The StarChips would be aimed to pass within at least 1au (150,000,000 km) of the target planet and photograph the surface and any moons and other objects found.  Out of the thousand launched it would be hoped that several hundred would pass through the system at various distances.  All of them relaying back data to Earth.
The date of 2036 is surprising for the first attempt: why so long?  A trial system should be possible within 10 years even if the speed achieved is much less with lower power lasers.  Once the technology exists it can be used for a lot of other research, such as exploring the outer solar system.  While to reach the stars a very high speed is required in the low percent light speed bracket, to reach the outer solar system bodies would require far less speed.
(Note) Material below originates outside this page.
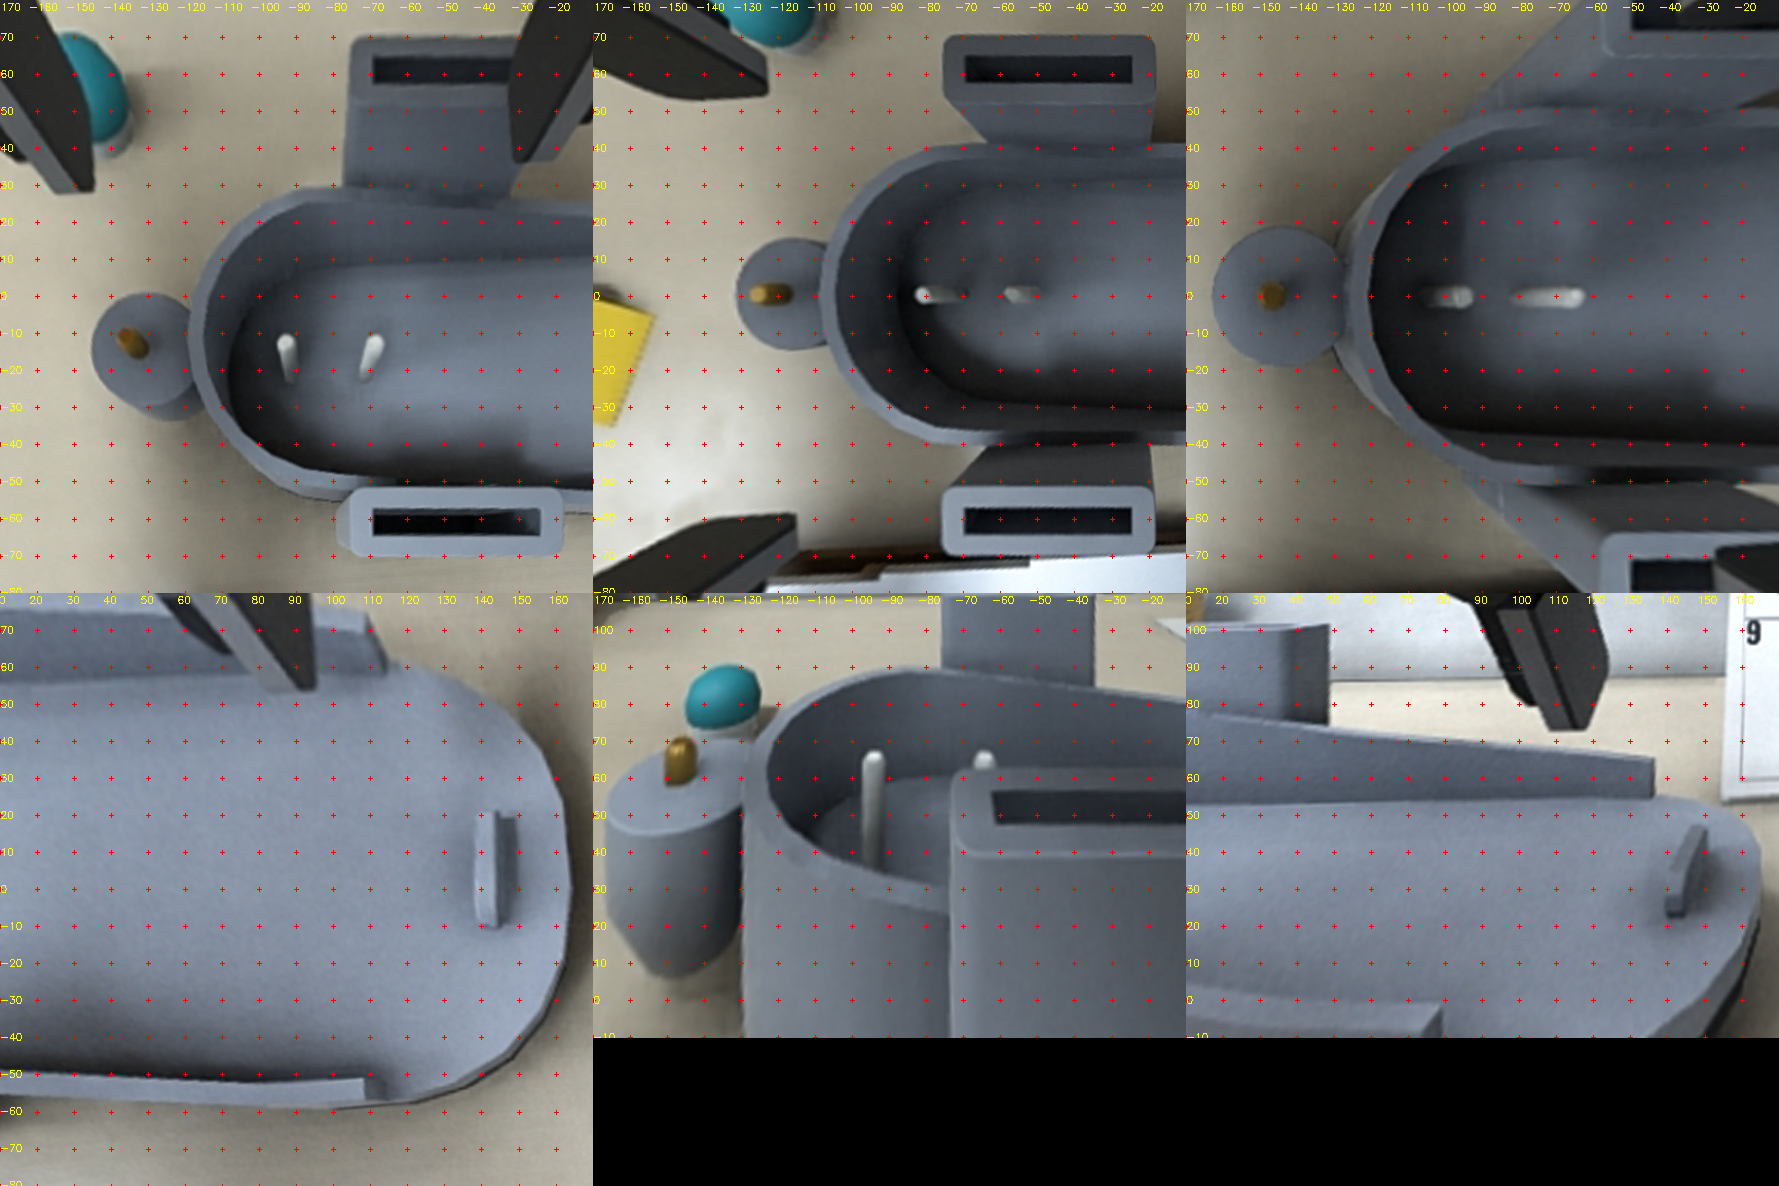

Positions of many of the recently discovered objects in the outer solar system and the large collection near Jupiter

If the concept works we could monitor all the outer bodies in our system by sending a few probes every few months to Uranus, Neptune, Pluto, Haumea, Sedna, Makemake and Eris plus any others we can find.  This would enable us to map the entire surface of these bodies.  We have at present only a shadowy view of Pluto's southern hemisphere and to will be a long time before that changes.  Likewise we have only visited each outer planet Uranus and Neptune once in the 1980’s with now obsolete technology.
The faster the StarChips fly, the less time is available to record the subjects aimed at.  If an exoplanet has a moon at about the same distance as ours, at 20% light speed the StarChips will cover that distance in about 12 to 15 seconds.  While it is possible to take several hundred shots in that time you would only see the parts illuminated by the star at that moment.  Then it’s past and gone with no way to get back or even slow down.  It will carry on until it hits something, perhaps in the far future.  Follow up craft hours later would be needed to cover greater areas if the planet was spinning or months later if its tidally locked to the star.  For planets and moons in our system we have seen quick flybys by probes after taking years to arrive, the closest approach to Pluto only lasted a few hours after 9 years of getting there!  Then there was the 5 1/2 hours wait to receive the signals back on Earth.
One of the major items to be built to make this work is the laser system to propel them.  A large laser assembly on Earth has to fire its beam through the atmosphere even if it’s perched high on a mountain somewhere.  And the Earth turns so there would be only about a 6 hour period each day when the system would be available for use.  So why have it on Earth?  By 2036 we should (hopefully) have luna bases so a laser facility on the Moon would be the obvious choice.  With no atmosphere to distort the beam, the power requirements would be less.  A base near the Moon’s equator would give almost full coverage of the heavens and because the Moon rotates so slowly it would be able to illuminate the solar sails for weeks at a time, always pushing them faster on their way.  If the sails have any way of moving their position it should be possible to steer them slightly to correct their heading.  The StarChips would be launched from Earth into a lunar orbit or into one of the Moon’s or Earth’s Lagrange L2 point were they could wait until needed or the position of the Moon and target was correct before launching. 
While the StarChips are heading out of the solar system into the Kuiper Belt and then into the Oort Cloud they need to be able to signal their findings back.  As they get further away the signal strength will decrease and be difficult to read.  One way could be for them to be launched a few weeks or months apart forming into a string.  All of them able to signal back to the next in line and so on.  By having them cascading the signal down a line of them may solve the problem of communication and would require far less power.  There would be no point to the exercise if we can’t get results back, so keeping in touch with the little craft is vital.  To get a signal back from the nearest stars will require a leap into the unknown in communication, but you can imagine the media interest in getting the first close-up view of an exoplanet.  Look what happened with Rosetta and Philae at comet 67P and the views the views from New Horizon at Pluto. 
We know that there seems to be a lot of undiscovered bodies in the outer reaches of the solar system, as we are finding more and more.  But we don’t have any idea at present of what’s out there, or what any of these objects look like, this may be the best way forward to explore the outer reaches of the solar system.  To see what these distant bodies are, we need to get close and the more we find the more difficult it is to send a conventual spacecraft to visit them as they are so far apart it is not possible to plan journeys to take in more than the primary objective.  How many large bodies does the Kuiper Belt contain and how large is it and does the Oort cloud really go out to 200,000 AU (about 3 light years) and does it contain millions of potential comets and does it have large bodies forming a sphere around the sun?  
All of these questions and many more may be answered by tiny space craft speeding along with the help of a light beam.  And we get a quick look at our nearest stars and their planets before the century is out.  The stars are starting to be much more than points of light in the night sky.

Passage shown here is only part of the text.